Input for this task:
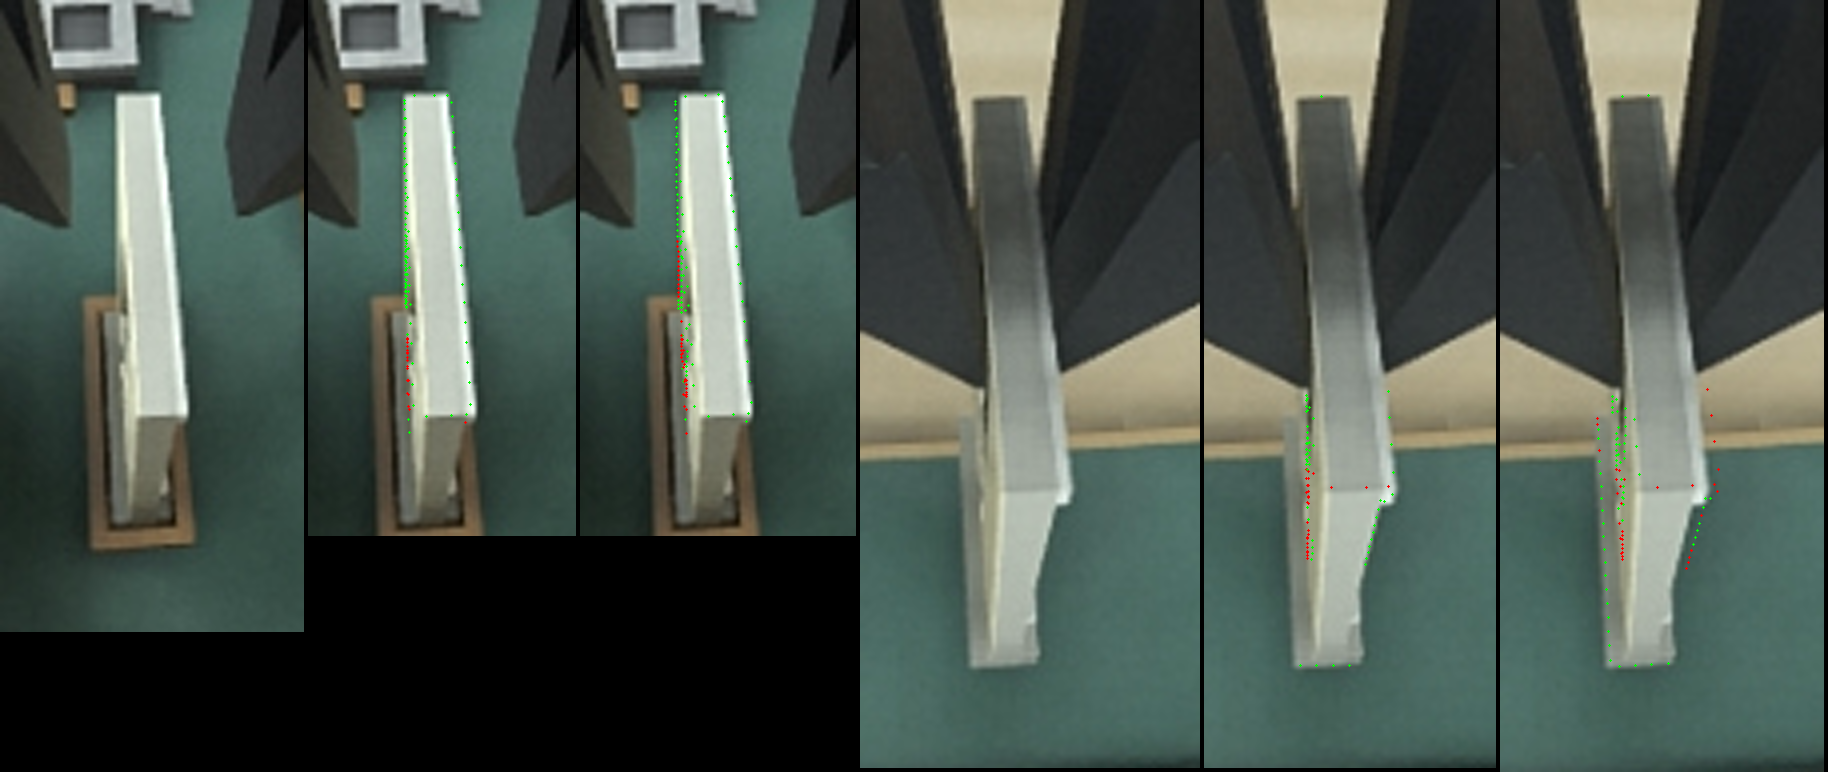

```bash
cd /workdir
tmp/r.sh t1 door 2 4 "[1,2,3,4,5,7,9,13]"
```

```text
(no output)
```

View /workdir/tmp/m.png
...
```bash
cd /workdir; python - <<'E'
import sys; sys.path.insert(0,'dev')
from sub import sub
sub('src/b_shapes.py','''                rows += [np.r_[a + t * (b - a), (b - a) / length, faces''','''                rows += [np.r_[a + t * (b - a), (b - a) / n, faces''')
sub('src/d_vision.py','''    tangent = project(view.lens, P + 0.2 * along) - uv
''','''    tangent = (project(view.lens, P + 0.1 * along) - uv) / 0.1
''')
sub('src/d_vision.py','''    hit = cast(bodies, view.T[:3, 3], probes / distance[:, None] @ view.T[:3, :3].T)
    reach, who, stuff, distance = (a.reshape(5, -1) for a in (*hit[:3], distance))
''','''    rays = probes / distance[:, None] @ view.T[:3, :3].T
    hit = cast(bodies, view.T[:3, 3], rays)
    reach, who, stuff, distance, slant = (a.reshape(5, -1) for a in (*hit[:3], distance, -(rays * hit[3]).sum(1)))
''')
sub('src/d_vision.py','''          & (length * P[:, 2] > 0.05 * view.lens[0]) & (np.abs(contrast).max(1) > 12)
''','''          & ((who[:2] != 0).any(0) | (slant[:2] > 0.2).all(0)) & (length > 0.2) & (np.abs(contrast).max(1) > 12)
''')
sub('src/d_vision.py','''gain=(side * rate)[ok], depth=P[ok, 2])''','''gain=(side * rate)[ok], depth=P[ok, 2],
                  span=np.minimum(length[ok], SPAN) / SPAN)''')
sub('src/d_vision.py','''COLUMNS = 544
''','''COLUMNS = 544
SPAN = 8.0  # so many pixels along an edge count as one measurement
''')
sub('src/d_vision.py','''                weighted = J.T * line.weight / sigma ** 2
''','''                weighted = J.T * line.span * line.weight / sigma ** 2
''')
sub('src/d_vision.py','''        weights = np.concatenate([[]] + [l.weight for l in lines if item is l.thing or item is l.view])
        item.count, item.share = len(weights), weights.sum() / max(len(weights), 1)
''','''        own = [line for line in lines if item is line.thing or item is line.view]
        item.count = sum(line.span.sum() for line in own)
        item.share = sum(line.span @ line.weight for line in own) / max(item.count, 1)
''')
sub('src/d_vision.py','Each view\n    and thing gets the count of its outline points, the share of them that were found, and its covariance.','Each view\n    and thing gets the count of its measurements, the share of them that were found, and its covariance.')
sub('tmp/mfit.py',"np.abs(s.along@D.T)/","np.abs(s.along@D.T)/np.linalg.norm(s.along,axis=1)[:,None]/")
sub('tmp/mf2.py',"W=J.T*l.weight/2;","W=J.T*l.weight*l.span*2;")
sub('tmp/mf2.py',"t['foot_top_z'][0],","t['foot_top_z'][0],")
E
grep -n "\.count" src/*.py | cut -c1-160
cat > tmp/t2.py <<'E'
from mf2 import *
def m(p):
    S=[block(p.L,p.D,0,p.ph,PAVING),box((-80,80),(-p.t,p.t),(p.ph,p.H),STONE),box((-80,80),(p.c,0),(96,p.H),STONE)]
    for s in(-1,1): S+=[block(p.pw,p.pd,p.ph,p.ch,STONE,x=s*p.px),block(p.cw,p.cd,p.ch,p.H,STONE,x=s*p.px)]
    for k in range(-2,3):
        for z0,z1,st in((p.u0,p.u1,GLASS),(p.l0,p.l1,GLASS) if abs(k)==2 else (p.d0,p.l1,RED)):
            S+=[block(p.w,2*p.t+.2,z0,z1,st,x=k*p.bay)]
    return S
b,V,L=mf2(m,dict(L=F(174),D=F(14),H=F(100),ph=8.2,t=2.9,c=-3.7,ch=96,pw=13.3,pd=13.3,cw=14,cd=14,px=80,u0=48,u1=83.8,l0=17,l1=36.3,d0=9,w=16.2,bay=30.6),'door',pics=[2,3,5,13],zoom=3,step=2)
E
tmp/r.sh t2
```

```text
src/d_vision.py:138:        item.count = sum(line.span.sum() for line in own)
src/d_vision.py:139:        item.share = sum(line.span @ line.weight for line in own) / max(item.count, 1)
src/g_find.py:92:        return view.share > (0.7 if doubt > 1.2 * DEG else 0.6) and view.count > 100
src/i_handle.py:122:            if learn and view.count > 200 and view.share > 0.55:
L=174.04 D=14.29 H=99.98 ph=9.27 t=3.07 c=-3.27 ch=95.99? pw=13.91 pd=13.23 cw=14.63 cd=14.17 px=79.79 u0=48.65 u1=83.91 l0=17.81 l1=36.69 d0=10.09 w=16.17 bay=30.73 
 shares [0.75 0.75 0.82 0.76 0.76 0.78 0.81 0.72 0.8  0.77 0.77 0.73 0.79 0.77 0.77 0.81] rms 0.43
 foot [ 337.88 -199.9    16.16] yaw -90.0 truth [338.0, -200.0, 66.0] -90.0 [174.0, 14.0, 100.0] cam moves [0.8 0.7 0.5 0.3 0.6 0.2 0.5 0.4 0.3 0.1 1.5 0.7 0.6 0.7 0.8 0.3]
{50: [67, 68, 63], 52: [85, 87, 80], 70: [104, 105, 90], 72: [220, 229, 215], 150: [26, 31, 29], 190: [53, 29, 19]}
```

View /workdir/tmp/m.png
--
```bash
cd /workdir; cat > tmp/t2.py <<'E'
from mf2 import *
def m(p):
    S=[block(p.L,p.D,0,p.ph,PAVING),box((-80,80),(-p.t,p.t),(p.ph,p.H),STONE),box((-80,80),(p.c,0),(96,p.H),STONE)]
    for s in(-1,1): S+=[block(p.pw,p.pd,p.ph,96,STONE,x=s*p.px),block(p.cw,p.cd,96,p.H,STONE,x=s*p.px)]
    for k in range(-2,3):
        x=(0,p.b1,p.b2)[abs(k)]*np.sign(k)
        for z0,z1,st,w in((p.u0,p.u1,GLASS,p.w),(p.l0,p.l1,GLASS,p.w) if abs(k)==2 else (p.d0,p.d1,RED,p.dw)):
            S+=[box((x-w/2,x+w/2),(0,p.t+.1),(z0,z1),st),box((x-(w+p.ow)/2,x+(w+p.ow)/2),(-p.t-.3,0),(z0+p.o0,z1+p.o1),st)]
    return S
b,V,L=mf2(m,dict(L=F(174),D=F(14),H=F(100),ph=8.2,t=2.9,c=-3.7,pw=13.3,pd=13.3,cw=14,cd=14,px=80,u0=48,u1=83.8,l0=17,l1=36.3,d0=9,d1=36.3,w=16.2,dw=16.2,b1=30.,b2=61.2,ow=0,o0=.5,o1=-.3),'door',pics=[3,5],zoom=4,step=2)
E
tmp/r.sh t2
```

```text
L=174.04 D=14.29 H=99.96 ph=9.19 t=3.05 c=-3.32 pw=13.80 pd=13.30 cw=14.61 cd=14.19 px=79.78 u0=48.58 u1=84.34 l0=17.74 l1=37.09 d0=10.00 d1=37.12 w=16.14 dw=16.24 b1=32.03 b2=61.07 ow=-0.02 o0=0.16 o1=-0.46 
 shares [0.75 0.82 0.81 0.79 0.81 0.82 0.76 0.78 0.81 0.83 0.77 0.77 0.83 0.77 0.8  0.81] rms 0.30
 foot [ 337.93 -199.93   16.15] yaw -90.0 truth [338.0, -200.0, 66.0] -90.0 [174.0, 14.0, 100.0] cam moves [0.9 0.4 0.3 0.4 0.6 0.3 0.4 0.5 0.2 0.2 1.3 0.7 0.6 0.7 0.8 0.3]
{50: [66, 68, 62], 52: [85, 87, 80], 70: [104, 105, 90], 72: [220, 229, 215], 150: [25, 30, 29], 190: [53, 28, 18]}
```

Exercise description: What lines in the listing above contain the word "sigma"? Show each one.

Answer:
sub('src/d_vision.py','''                weighted = J.T * line.weight / sigma ** 2
''','''                weighted = J.T * line.span * line.weight / sigma ** 2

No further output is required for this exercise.